The fear and desire to take flight are in stark contrast with the determination and certainty that won me this short adventure in mercenary medicine in the first place.


I had to regularly update my CV. I had to provide proof that I was Hep B immune(again at least for the next few hours). And most importantly, I had to alert the agency that I would be available to stand in for one of my absent peers.
With lightening fast fingers, I dialed the agency. ‘Hi... Yes I’m available for the job in Portlaoise/Sligo General/St Lukes Hospital… Great… Thanks, talk to you then.’..
Click...

Some say locums get a raw deal. Not necessarily so. Suspicion is much more often bestowed on Medical Mercenaries than any significant level of responsibility. Locums usually carry out the work of juniors.

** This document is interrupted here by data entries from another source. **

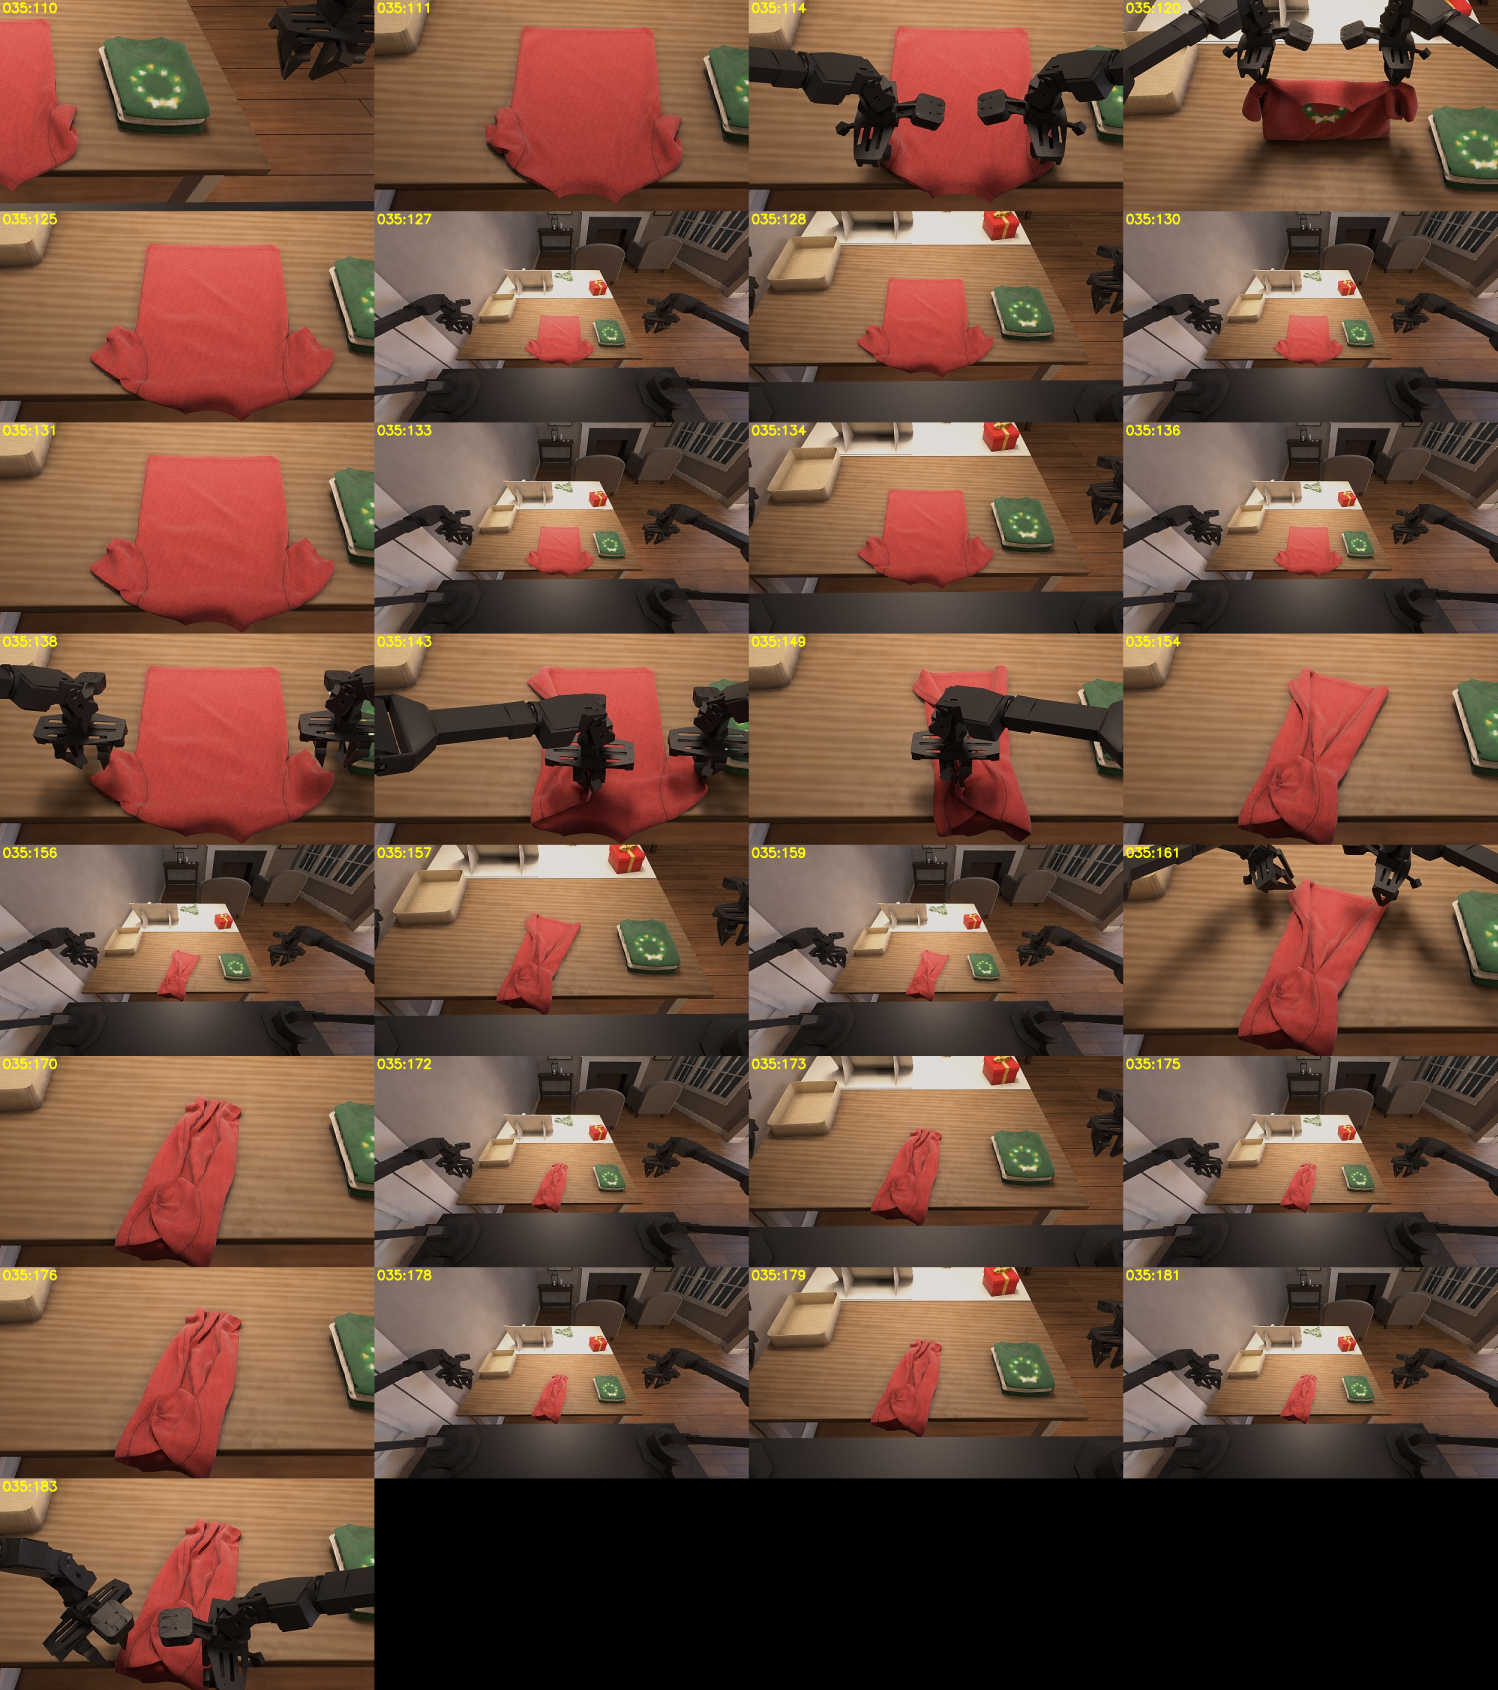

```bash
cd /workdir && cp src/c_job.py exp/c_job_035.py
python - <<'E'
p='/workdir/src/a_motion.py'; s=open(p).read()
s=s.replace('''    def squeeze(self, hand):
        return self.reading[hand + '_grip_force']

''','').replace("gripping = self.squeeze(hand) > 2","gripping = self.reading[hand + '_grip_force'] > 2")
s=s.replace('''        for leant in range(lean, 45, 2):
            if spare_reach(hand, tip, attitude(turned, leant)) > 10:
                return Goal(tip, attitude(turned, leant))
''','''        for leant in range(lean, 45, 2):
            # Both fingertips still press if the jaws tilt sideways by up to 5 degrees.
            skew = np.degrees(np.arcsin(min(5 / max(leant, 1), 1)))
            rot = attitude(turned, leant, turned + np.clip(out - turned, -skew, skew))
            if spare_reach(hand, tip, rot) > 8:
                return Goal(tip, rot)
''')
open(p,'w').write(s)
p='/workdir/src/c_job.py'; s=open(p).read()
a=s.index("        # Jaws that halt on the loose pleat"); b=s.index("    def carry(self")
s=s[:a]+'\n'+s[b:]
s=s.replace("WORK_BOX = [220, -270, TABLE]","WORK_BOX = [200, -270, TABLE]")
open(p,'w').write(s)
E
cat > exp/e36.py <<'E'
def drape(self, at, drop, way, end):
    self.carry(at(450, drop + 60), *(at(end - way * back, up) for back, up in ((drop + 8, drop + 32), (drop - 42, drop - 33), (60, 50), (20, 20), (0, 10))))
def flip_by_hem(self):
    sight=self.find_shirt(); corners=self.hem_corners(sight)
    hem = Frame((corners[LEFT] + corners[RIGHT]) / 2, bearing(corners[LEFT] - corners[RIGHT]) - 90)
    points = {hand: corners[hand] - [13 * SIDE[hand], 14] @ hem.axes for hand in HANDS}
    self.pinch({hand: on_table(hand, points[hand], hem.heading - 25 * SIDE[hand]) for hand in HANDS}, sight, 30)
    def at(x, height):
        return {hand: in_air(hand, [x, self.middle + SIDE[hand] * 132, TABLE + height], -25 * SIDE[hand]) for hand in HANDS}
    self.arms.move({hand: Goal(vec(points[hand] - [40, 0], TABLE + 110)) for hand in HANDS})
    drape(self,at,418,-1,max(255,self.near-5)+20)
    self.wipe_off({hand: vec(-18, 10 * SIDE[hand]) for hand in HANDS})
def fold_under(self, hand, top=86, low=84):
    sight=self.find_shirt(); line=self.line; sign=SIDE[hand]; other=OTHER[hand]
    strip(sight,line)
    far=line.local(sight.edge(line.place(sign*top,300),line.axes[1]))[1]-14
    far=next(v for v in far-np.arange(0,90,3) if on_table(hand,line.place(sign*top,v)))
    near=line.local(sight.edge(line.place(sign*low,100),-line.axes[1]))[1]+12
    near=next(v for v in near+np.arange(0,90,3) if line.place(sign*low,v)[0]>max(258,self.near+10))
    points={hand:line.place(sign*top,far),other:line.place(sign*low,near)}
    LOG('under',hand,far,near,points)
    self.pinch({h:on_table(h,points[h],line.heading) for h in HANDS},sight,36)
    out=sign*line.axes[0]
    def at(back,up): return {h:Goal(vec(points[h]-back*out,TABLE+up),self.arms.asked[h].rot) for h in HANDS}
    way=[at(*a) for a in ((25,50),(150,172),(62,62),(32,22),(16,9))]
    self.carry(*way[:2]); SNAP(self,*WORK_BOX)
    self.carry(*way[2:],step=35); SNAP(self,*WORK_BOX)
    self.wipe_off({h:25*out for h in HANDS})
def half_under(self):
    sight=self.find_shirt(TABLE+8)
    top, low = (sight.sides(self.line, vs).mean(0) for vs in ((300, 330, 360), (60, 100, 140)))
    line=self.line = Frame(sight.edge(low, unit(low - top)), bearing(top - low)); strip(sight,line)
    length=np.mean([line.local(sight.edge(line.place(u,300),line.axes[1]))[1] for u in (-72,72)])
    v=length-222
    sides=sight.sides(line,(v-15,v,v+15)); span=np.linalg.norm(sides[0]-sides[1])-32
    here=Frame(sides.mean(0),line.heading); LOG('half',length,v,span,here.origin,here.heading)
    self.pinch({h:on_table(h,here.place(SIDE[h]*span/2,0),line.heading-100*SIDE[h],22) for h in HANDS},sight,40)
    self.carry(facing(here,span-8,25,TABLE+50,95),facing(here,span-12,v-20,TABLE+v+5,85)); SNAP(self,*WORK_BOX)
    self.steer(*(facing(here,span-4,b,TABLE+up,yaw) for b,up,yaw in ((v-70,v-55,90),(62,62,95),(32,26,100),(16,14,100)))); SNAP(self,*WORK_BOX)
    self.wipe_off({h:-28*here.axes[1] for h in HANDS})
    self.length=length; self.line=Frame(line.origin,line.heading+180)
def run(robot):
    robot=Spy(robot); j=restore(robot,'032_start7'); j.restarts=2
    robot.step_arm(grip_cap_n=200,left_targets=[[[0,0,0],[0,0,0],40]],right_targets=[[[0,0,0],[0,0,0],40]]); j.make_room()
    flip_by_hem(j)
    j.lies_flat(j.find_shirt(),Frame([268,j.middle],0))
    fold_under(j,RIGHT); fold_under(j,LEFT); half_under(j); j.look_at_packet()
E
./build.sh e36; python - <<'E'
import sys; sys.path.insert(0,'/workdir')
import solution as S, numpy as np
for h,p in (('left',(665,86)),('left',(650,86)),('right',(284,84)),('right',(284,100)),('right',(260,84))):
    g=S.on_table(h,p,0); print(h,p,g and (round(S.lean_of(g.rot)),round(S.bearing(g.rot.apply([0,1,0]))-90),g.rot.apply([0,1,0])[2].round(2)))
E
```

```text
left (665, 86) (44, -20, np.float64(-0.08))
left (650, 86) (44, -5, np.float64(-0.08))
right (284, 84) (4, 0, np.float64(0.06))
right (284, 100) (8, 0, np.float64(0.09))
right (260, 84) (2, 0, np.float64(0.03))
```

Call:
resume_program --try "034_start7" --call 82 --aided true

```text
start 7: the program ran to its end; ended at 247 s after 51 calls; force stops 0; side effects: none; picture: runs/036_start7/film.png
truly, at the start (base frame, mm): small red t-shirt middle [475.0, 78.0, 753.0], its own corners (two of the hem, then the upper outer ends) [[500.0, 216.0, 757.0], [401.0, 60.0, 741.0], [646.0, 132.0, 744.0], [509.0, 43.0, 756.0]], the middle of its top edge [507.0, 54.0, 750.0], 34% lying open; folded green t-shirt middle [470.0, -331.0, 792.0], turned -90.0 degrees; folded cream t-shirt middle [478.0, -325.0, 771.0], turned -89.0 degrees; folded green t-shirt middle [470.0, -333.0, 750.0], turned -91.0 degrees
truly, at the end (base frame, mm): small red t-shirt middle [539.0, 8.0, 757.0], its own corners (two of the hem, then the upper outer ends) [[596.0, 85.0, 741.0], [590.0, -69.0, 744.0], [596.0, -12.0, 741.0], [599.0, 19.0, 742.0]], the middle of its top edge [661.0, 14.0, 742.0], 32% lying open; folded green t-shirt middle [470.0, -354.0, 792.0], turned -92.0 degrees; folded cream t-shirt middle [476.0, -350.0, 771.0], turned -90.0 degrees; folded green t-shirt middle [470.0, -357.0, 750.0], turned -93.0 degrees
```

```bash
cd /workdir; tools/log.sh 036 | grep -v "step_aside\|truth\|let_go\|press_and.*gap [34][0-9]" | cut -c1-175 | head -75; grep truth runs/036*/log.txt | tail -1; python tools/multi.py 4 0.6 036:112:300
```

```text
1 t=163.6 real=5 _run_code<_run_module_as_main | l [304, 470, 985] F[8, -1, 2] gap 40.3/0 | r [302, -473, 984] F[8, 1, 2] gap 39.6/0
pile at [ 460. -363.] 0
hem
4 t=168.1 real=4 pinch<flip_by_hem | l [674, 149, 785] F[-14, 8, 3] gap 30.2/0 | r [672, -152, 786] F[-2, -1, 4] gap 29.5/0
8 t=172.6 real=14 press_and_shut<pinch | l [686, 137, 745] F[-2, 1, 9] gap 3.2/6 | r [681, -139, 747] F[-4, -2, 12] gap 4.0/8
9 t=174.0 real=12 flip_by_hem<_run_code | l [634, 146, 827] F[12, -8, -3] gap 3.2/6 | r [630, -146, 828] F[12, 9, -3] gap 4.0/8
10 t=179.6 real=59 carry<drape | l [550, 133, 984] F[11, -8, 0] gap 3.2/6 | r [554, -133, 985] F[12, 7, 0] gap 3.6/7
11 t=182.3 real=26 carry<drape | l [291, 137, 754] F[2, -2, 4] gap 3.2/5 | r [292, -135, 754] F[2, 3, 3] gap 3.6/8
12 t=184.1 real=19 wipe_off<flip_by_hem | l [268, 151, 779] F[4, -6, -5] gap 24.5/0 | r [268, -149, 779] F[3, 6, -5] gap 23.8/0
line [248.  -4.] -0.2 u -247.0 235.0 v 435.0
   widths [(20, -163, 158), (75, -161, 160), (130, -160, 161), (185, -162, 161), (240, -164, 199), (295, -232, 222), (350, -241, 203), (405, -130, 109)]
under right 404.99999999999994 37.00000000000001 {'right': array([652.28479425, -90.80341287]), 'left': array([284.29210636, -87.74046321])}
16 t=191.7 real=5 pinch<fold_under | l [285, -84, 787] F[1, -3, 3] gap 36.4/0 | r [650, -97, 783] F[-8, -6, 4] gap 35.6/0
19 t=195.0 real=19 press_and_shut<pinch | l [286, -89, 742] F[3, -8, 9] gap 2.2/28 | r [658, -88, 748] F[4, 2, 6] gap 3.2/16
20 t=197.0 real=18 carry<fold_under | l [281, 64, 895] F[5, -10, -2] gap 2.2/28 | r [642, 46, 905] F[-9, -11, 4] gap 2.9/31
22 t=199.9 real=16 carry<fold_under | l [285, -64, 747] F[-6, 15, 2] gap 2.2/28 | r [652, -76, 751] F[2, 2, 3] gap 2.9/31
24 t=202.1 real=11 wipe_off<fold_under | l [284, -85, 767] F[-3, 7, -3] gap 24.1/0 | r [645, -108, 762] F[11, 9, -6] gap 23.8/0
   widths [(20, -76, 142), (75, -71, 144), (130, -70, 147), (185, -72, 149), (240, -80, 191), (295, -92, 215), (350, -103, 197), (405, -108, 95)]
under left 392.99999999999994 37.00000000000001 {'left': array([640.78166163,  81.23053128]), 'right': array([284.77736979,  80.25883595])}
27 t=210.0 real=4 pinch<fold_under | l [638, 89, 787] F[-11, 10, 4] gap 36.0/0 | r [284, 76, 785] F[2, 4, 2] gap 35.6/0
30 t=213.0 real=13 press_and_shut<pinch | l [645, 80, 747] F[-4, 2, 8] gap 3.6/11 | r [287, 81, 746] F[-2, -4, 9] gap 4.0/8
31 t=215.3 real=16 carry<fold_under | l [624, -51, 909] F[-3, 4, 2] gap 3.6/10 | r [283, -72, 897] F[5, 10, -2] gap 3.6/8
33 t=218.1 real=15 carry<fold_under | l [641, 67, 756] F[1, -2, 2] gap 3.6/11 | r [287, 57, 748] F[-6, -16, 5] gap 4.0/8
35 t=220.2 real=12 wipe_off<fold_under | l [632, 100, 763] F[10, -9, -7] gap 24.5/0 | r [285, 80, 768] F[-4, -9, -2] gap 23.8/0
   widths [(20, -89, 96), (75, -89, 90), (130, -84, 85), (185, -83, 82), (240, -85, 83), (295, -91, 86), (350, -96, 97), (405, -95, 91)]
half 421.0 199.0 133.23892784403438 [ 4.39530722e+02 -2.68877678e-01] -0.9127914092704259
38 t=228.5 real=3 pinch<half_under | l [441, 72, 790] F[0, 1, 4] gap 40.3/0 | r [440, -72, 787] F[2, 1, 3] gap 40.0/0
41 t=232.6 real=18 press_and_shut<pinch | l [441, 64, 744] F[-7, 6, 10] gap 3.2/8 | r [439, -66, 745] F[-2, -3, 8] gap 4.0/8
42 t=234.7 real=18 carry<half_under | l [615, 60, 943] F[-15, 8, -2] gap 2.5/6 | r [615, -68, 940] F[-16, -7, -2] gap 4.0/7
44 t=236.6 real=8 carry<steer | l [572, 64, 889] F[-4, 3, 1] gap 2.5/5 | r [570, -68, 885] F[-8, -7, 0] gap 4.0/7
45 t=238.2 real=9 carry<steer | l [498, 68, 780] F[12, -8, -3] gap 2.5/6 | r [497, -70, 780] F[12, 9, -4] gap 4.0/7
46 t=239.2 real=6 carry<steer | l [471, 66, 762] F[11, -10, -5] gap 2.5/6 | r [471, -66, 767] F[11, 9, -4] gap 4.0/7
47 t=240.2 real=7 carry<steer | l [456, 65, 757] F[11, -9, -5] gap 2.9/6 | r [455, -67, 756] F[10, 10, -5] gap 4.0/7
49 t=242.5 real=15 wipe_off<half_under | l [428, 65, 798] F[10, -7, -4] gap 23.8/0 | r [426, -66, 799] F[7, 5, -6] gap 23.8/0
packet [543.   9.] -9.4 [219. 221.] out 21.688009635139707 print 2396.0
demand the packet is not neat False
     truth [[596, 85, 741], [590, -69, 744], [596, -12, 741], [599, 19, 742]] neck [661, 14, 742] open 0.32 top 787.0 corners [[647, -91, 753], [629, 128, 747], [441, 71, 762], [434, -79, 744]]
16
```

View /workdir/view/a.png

Studies somewhere would surely show that locums are at least twice as likely to be asked to perform the PR exam that the Reg forgot, roughly 30% more likely to be asked to take the peripheral blood culture that eluded the intern and four times more likely to be holding the SHO bleep for the less sought after portion of the night.
Thankfully, this contrasts with the inflated hourly wage of the Locum.
And the less advance notice the Locum recieves, the more hansomely rewarded he or she is.


But what I find most paradoxical however about my species is the fact that most locums are already overworked in their regular jobs.
Why am I doing this on my week off I think to myself as I walk into a ward I’ve never seen, a list of patients I’ve never met and a barrage of questions I’ll hear over and over again?
‘So where do you work normally?’
‘Do you not need your holiday?’
‘Are you saving for something?’
In a climate where we complain of the hours that we are forced to work, I’m choosing to work just a few more.. Why?